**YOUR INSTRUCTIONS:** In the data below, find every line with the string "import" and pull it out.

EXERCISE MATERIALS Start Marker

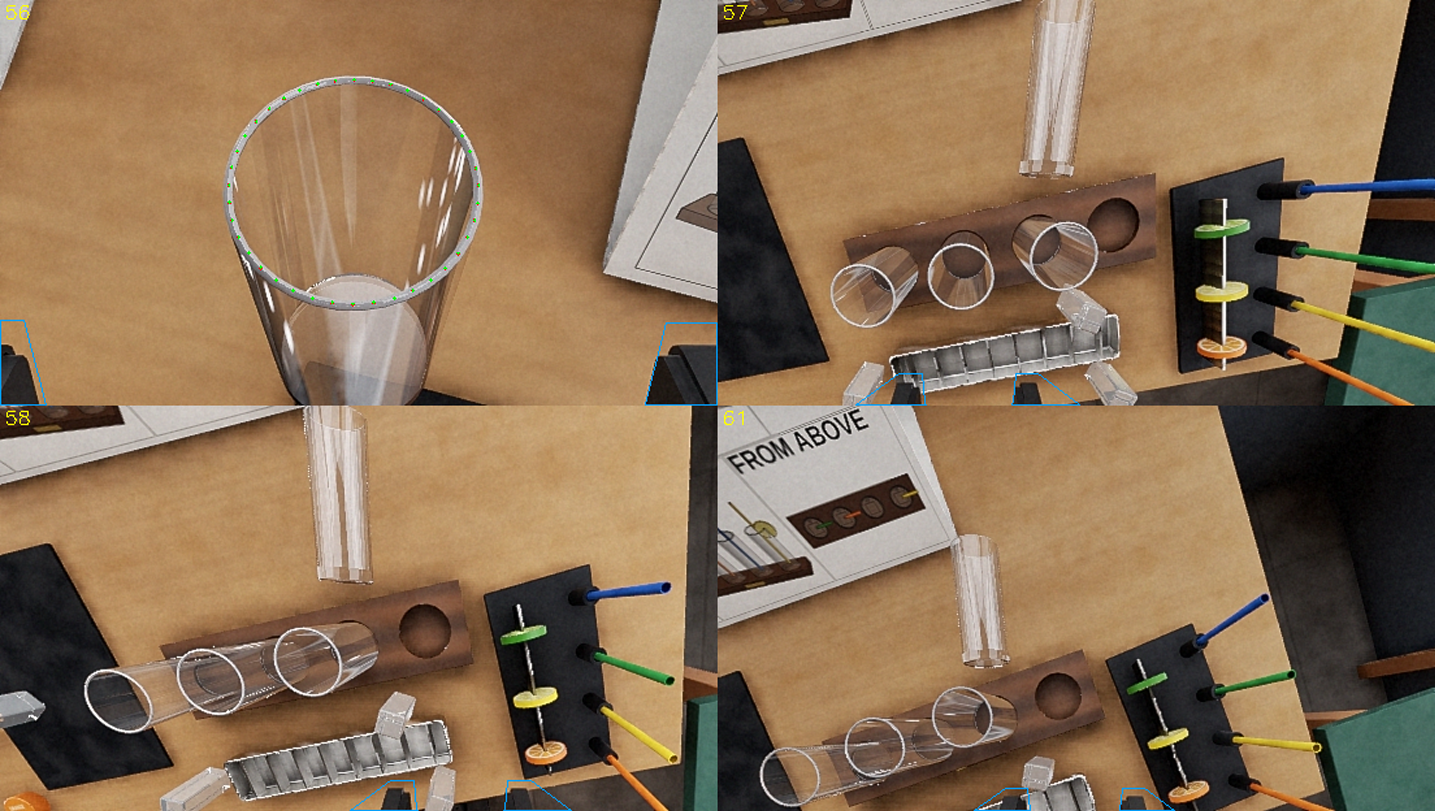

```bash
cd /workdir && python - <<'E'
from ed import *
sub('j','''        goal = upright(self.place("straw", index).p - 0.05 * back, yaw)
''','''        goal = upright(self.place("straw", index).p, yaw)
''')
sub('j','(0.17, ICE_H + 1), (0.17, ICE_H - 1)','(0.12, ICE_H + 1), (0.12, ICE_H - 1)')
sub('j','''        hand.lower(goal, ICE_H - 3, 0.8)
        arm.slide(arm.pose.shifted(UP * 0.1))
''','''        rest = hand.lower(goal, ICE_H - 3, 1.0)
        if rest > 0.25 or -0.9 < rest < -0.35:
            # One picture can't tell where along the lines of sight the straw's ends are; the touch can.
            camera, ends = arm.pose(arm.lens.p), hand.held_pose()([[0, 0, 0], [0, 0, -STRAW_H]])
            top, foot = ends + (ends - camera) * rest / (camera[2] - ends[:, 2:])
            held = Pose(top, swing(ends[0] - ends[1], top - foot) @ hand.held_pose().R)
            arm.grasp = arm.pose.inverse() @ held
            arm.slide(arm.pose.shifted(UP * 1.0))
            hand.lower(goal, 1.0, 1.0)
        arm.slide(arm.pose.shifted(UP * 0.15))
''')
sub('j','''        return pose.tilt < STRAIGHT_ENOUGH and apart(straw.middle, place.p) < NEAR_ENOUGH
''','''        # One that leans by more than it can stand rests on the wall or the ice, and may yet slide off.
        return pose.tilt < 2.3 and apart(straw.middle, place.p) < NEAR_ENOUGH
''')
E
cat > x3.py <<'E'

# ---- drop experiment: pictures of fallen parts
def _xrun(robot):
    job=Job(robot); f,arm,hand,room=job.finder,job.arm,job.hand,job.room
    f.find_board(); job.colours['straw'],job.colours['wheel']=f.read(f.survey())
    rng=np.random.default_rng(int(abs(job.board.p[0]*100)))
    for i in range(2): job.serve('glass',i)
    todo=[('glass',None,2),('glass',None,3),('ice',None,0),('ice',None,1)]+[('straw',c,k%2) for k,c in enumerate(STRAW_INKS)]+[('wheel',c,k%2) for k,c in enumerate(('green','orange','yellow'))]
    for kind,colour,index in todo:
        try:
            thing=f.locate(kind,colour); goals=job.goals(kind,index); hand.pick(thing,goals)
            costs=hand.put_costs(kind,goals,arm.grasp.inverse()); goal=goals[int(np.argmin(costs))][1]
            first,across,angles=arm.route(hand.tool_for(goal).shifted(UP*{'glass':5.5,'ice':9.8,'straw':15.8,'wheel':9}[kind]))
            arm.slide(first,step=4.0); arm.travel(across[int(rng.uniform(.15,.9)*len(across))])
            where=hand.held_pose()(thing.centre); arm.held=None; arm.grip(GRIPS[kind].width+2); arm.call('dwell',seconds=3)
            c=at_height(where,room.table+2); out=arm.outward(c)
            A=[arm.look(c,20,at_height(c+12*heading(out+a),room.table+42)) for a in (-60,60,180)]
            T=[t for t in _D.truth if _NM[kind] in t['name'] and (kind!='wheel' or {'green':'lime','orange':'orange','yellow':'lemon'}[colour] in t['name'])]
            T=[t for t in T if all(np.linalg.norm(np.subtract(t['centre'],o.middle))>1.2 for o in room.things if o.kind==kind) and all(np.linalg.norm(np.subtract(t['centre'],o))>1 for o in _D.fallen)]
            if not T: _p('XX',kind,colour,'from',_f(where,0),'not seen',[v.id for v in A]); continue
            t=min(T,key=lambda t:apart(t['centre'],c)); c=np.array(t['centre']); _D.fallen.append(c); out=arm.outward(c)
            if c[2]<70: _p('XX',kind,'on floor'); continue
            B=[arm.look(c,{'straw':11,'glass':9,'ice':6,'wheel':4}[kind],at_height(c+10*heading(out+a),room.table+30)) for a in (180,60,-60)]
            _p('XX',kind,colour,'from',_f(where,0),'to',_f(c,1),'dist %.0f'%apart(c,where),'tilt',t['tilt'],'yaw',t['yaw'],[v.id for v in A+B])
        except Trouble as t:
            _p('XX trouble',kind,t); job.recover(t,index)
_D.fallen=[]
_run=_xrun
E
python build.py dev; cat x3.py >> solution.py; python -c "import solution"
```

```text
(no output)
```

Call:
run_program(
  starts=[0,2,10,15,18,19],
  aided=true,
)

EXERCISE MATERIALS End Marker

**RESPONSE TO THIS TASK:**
from ed import *
python build.py dev; cat x3.py >> solution.py; python -c "import solution"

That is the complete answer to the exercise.